4. En premier lieu, aux termes de l'article L. 6152-1 du code de la santé publique, dans sa rédaction applicable au litige : " Le personnel des établissements publics de santé comprend, outre les agents relevant de la loi n° 86-33 du 9 janvier 1986 portant dispositions statutaires relatives à la fonction publique hospitalière, les personnels enseignants et hospitaliers mentionnés à l'article L. 952-21 du code de l'éducation et les personnels mentionnés à l'article L. 6147-9 qui y exercent : / () / 2° Des médecins, des odontologistes et des pharmaciens recrutés par contrat dans des conditions déterminées par voie réglementaire () ". Aux termes du premier alinéa de l'article L. 1243-8 du code du travail, rendu applicable aux praticiens contractuels par l'article R. 6152-418 du code de la santé publique : " Lorsque, à l'issue d'un contrat de travail à durée déterminée, les relations contractuelles de travail ne se poursuivent pas par un contrat à durée indéterminée, le salarié a droit, à titre de complément de salaire, à une indemnité de fin de contrat destinée à compenser la précarité de sa situation ". Aux termes du 3° de l'article L. 1243-10 du même code, l'indemnité de fin de contrat n'est pas due " lorsque le salarié refuse d'accepter la conclusion d'un contrat de travail à durée indéterminée pour occuper le même emploi ou un emploi similaire, assorti d'une rémunération au moins équivalente ".

5. Lorsqu'un praticien contractuel, employé dans le cadre de contrats à durée déterminée, est recruté comme praticien hospitalier dans le cadre du statut prévu au 1° de l'article L. 6152-1 du code de la santé publique, la relation de travail se poursuit dans des conditions qui doivent être assimilées, pour l'application de l'article L. 1243-8 du code du travail, à celles qui résulteraient de la conclusion d'un contrat à durée indéterminée. Lorsque l'établissement a déclaré vacant un emploi de praticien hospitalier relevant de la spécialité du praticien contractuel, un refus de ce dernier de présenter sa candidature sur cet emploi, alors qu'il a été déclaré admis au concours national de praticien des établissements publics de santé prévu à l'article R. 6152-301 du code de la santé publique, doit être assimilé au refus d'une proposition de contrat à durée indéterminée au sens du 3° de l'article L. 1243-10 du code du travail. Par suite, sous réserve qu'eu égard aux responsabilités et conditions de travail qu'il comporte l'emploi vacant puisse être regardé comme identique ou similaire à celui précédemment occupé en qualité de contractuel et qu'il soit assorti d'une rémunération au moins équivalente, l'indemnité de fin de contrat n'est pas due en pareille hypothèse. En revanche, il en va différemment du praticien contractuel qui n'a pas été reçu au concours national de praticien des établissements publics de santé, soit qu'il ne s'y est pas présenté, soit qu'il y a échoué, et qui n'est ainsi pas inscrit sur la liste d'aptitude à la fonction de praticien hospitalier mentionnée à l'article R. 6152-308 du code de la santé publique.

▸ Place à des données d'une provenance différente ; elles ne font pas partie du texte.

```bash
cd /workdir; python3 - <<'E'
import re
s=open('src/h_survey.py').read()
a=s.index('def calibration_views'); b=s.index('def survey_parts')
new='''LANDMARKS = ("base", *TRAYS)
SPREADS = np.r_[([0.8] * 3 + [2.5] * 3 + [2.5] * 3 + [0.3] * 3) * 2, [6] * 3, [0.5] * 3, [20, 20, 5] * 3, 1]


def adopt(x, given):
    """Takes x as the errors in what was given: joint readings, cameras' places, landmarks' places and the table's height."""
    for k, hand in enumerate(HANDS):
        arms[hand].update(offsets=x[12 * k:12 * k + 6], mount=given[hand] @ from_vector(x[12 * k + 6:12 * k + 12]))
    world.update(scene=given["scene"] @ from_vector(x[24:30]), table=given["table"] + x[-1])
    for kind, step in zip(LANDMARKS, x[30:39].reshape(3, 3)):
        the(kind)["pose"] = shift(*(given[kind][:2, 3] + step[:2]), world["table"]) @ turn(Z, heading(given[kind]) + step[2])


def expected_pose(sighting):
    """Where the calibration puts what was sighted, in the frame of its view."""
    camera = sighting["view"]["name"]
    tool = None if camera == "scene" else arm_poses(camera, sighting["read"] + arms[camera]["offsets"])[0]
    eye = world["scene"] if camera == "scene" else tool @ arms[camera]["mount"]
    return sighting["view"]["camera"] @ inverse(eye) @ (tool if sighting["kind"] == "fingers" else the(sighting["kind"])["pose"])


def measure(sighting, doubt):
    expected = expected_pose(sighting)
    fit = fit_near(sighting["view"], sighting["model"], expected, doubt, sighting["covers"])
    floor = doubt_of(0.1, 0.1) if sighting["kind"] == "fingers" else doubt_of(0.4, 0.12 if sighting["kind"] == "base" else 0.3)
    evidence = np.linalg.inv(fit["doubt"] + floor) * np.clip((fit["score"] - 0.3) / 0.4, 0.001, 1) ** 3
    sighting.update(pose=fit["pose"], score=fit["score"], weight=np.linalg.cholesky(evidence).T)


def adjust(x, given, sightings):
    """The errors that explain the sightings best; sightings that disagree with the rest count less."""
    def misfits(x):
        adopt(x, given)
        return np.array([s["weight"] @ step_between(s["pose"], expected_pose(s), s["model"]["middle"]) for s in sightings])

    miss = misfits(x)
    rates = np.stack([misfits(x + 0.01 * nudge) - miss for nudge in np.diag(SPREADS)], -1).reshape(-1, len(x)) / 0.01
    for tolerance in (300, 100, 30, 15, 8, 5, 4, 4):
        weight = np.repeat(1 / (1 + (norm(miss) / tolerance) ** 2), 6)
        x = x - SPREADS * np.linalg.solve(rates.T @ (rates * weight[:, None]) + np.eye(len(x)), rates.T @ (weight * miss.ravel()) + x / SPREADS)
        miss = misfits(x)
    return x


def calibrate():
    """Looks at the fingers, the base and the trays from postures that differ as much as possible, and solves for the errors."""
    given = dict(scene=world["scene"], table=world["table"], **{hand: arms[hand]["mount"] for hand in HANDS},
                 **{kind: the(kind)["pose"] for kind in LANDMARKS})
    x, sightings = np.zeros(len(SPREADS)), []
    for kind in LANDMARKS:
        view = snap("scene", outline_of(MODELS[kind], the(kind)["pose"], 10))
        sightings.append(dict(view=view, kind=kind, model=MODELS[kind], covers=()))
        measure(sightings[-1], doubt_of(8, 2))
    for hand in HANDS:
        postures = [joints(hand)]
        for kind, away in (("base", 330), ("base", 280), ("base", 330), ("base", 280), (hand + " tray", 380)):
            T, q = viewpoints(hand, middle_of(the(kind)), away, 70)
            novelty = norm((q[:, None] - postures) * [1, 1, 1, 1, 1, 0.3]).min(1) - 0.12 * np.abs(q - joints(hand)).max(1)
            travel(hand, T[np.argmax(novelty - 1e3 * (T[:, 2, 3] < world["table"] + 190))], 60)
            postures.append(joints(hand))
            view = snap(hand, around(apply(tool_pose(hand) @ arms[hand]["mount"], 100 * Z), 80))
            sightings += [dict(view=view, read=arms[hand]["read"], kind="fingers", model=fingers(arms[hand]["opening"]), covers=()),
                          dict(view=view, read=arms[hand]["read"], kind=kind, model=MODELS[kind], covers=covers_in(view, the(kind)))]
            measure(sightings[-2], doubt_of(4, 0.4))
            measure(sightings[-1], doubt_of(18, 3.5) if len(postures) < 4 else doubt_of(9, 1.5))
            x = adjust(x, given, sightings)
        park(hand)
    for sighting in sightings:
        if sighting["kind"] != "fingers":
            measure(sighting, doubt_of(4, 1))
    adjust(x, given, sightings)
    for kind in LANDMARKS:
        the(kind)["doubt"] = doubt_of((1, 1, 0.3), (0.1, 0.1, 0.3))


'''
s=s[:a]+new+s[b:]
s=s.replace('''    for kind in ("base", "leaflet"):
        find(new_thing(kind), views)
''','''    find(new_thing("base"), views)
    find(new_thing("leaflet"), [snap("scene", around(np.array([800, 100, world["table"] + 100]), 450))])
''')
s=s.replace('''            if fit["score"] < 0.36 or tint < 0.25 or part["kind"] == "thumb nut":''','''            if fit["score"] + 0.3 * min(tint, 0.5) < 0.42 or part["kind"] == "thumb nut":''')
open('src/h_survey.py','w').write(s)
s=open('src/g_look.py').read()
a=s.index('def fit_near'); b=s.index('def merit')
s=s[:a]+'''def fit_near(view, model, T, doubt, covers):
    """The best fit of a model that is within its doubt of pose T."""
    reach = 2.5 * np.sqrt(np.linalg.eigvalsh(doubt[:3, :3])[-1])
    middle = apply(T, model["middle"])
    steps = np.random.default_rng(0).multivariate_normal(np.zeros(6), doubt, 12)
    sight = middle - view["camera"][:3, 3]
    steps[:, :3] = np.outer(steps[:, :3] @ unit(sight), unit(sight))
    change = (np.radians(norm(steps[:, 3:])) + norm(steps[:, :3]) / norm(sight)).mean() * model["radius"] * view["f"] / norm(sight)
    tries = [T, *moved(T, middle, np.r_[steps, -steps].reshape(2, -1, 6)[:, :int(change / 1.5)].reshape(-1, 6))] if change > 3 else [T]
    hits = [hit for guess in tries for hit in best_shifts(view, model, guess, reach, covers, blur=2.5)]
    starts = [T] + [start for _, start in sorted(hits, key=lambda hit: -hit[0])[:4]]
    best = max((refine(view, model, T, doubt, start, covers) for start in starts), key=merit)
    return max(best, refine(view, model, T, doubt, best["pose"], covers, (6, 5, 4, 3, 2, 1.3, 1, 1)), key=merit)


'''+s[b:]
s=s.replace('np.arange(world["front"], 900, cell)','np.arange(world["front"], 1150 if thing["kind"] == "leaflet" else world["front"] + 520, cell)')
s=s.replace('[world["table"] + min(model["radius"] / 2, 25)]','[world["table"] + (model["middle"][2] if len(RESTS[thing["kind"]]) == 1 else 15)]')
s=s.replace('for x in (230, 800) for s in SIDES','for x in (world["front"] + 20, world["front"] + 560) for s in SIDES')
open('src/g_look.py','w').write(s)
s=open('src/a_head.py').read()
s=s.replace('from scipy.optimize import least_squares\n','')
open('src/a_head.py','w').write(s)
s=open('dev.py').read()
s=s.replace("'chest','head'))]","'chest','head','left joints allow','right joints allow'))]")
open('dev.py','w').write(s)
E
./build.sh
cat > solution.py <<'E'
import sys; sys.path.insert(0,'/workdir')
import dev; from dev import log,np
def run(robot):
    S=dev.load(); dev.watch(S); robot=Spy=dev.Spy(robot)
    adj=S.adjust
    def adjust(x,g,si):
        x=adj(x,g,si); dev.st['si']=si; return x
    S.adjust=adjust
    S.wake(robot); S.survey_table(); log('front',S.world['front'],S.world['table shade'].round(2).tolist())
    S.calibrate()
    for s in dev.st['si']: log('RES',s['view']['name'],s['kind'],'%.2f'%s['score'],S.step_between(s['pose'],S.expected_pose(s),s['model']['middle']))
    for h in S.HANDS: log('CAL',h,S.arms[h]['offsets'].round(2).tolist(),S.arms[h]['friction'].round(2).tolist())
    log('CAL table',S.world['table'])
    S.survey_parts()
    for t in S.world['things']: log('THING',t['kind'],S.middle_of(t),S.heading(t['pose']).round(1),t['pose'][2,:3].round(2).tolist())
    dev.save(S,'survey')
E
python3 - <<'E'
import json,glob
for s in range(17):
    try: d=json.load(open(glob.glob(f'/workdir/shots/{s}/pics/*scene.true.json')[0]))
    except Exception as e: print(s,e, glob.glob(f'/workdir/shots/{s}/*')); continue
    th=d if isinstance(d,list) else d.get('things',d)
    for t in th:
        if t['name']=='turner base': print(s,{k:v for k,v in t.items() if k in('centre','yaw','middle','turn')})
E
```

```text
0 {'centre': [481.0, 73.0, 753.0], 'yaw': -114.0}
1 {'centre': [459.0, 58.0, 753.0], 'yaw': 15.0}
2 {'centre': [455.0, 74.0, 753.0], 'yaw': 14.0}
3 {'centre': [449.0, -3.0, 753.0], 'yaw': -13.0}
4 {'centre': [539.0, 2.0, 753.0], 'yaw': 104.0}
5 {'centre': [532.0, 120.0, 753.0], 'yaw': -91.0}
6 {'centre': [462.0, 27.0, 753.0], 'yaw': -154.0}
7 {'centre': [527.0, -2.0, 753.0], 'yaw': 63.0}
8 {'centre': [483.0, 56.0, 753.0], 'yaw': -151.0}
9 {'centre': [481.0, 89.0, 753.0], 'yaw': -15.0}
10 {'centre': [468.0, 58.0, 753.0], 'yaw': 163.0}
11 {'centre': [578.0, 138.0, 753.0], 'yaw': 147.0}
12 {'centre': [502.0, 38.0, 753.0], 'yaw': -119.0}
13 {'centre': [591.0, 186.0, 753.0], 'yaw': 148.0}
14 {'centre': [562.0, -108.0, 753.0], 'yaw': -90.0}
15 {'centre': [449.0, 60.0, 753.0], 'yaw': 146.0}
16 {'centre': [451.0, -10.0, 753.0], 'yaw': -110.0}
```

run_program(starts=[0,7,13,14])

6. Il résulte de l'instruction que M. B a informé le centre hospitalier d'Angoulême, par un courrier du 10 février 2021, qu'il déclinait l'offre de renouvellement de son contrat à durée déterminée proposée par le centre hospitalier à compter du 2 mai 2021, et qu'il souhaitait résilier la convention d'engagement de carrière hospitalière qu'il avait souscrite le 1er juin 2020, ce dont l'établissement a pris acte par un courrier du 26 février 2021. Par un courrier du 2 mars 2021, le centre hospitalier a indiqué au requérant qu'il avait, par ses correspondances précédentes, fait part de sa démission de l'établissement, et rappelé en conséquence les termes du courrier du 25 janvier 2021 par lequel lui était refusé le principe même du versement d'une indemnité de précarité. Toutefois, par un courrier du 15 juin 2021, M. B a précisé au centre hospitalier, qui ne le conteste pas, que l'achèvement de ses examens écrits et oraux au cours de l'année 2021 l'avait empêché, jusqu'alors, de s'inscrire au concours de praticien hospitalier. En l'absence de présentation du concours national de praticien des établissements publics de santé au cours de l'année 2021, et alors que les engagements souscrits par M. B dans le cadre de la convention d'engagement précitée tenaient seulement à ce qu'il se porte candidat en tant que praticien hospitalier après l'obtention de ce concours dans l'hypothèse où il le présenterait, le requérant, qui n'était ainsi pas inscrit sur la liste d'aptitude à la fonction de praticien hospitalier mentionnée à l'article R. 6152-308 du code de la santé publique lorsqu'il a sollicité la résiliation de sa convention d'engagement de carrière hospitalière, ne peut être regardé comme ayant refusé une proposition de contrat à durée indéterminée au sens du 3° de l'article L. 1243-10 du code du travail. A cet égard, est sans incidence sur le droit du requérant à percevoir la prime de précarité la circonstance que douze postes de médecins urgentistes aient été vacants au 24 février 2021. Par suite, la responsabilité du centre hospitalier d'Angoulême est engagée à raison de la faute qu'il a commise en refusant de verser à M. B l'indemnité de précarité qu'il a réclamée.

7. En second lieu, aux termes du deuxième alinéa de l'article L. 1243-8 du code du travail, rendu applicable aux praticiens contractuels par l'article R. 6152-418 du code de la santé publique : " Cette indemnité est égale à 10 % de la rémunération totale brute versée au salarié ".

8. Il résulte de l'instruction que M. B, qui a produit l'ensemble de ses bulletins de salaire, a perçu une rémunération brute de 8 454,60 euros en 2017, 93 424,43 euros en 2018, 90 933,65 euros en 2019, 118 678,11 euros en 2020 et 31 140,82 euros en 2021, soit une somme totale brute de 342 631,61 euros. Dès lors, le montant de l'indemnité de fin de contrat destinée à compenser la précarité de sa situation, correspondant à 10 % de sa rémunération totale brute au cours de sa période d'emploi en contrat à durée déterminée, s'élève à 34 263,16 euros. Par suite, il sera fait une exacte appréciation de l'indemnisation due par le centre hospitalier à ce titre en la fixant à la somme de 34 263,16 euros.

Sur les intérêts :

9. M. B a droit aux intérêts au taux légal sur l'indemnité de 34 263,16 euros à compter de la date à laquelle il demande leur versement, soit le 16 septembre 2021, dès lors que sa demande préalable a été réceptionnée auparavant par le centre hospitalier d'Angoulême, le 6 septembre 2021.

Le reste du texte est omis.